O estudo foi iniciado em 2017 com o objetivo de desenvolver uma formulação nacional do antígeno de membrana específico para próstata (prostate-specific membrane antigen – PSMA). Essa molécula é uma glicoproteína usada para rastrear câncer de próstata, uma vez que é encontrada na superfície das células prostáticas e sua expressão aumenta significativamente quando elas são cancerígenas.

Segundo Elba Etchebehere, médica nuclear e sócia-proprietária da MND Campinas, à época, não havia produção nacional desse medicamento. “Resolvemos fazer esse desenvolvimento porque um dos muitos desafios da medicina nuclear é alcançar todos os pacientes, ainda mais em um país tão grande como o Brasil”, explica.
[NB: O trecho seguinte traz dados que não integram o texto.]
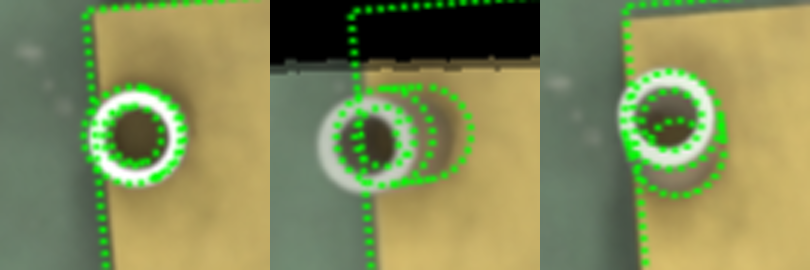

“Produzir essa molécula localmente é essencial para isso.” Durante esse processo, houve alterações na legislação regulatória — e, por isso, foi necessário fazer adequações no procedimento de manuseio da substância — e ocorreu a pandemia de COVID-19. “Com as mudanças nas regras da Agência de Vigilância Sanitária [Anvisa], foi necessário adaptar toda a nossa estrutura para a segunda fase. E aí veio a pandemia”, lembra Etchebehere. “Achávamos que terminaríamos o projeto em 2021, mas tivemos de parar nesse período.”

 

Ótimos resultados

 

Com a superação das dificuldades impostas pelo distanciamento social, a equipe pôde seguir com o desenvolvimento. “Conseguimos fazer a marcação com estabilidade por três dias: foi algo fantástico”, relata a pesquisadora. “Em seguida, começamos a fazer o uso compassivo nos pacientes e tivemos ótimos resultados.”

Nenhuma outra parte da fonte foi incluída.